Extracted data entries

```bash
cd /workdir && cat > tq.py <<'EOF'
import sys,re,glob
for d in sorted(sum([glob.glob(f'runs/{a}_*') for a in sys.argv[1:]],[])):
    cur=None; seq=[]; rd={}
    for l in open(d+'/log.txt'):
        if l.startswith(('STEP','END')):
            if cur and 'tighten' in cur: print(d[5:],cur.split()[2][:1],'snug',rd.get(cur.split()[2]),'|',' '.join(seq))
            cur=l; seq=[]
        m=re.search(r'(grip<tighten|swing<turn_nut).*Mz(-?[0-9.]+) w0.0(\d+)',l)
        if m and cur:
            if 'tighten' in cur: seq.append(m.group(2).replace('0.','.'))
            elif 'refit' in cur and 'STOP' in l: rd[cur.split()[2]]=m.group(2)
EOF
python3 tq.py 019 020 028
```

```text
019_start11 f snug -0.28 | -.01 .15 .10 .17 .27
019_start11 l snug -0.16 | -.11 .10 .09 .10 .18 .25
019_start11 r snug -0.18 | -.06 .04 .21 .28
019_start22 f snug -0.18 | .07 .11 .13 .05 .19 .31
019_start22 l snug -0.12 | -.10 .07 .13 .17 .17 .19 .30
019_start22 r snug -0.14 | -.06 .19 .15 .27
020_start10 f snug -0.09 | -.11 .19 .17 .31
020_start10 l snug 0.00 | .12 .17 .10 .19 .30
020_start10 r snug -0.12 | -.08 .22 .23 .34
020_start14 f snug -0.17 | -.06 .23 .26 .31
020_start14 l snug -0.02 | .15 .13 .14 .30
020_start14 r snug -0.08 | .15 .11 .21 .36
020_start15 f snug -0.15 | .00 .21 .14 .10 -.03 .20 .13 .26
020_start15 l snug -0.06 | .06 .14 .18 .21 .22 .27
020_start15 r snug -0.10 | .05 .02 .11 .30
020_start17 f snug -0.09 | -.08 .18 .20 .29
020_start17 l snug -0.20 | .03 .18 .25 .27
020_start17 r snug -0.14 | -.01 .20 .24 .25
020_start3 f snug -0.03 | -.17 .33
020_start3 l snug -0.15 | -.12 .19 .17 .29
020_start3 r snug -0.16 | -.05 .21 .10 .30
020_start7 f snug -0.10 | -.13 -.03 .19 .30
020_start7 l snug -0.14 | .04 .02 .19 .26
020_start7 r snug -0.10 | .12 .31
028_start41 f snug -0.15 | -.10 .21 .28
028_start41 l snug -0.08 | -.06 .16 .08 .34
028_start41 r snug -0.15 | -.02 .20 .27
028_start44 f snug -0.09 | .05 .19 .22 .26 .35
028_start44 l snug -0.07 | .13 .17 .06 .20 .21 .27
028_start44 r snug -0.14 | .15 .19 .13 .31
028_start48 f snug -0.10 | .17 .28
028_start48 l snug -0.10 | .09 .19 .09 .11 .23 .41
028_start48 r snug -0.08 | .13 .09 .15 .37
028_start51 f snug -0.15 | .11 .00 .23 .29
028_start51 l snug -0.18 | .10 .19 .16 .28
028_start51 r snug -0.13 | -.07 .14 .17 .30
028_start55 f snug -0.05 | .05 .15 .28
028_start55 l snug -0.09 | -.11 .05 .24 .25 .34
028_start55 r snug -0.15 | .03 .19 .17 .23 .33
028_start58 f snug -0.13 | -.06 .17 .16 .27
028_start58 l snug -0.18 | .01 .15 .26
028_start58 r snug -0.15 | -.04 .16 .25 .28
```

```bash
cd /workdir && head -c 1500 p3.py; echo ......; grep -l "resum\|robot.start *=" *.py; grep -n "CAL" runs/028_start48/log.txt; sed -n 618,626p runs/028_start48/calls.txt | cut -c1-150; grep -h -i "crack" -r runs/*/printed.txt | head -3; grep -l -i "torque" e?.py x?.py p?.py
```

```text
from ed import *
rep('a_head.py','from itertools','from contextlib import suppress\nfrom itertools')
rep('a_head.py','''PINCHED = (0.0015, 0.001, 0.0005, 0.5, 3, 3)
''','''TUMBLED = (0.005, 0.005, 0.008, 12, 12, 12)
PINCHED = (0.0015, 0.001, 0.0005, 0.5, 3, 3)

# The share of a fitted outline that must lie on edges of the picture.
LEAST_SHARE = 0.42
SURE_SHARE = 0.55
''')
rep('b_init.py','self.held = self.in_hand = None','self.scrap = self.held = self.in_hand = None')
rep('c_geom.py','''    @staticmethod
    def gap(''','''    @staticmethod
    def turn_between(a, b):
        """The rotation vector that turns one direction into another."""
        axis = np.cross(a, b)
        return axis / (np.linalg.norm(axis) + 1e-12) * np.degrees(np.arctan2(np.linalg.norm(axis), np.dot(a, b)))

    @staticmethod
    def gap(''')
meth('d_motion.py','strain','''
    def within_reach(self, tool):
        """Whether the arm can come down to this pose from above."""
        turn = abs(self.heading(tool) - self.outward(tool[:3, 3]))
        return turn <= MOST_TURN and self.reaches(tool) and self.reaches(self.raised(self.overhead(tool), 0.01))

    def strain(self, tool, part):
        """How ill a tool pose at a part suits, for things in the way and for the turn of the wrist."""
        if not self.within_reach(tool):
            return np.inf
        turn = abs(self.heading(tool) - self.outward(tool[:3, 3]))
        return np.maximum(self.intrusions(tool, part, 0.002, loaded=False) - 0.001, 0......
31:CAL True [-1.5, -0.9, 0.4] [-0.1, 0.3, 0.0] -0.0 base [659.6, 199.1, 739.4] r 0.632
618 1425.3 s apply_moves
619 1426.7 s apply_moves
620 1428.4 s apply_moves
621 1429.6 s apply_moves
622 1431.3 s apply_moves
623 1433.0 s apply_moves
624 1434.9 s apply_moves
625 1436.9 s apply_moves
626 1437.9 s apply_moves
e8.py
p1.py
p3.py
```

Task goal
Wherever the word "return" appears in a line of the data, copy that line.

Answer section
        return axis / (np.linalg.norm(axis) + 1e-12) * np.degrees(np.arctan2(np.linalg.norm(axis), np.dot(a, b)))
        return turn <= MOST_TURN and self.reaches(tool) and self.reaches(self.raised(self.overhead(tool), 0.01))
            return np.inf
        return np.maximum(self.intrusions(tool, part, 0.002, loaded=False) - 0.001, 0......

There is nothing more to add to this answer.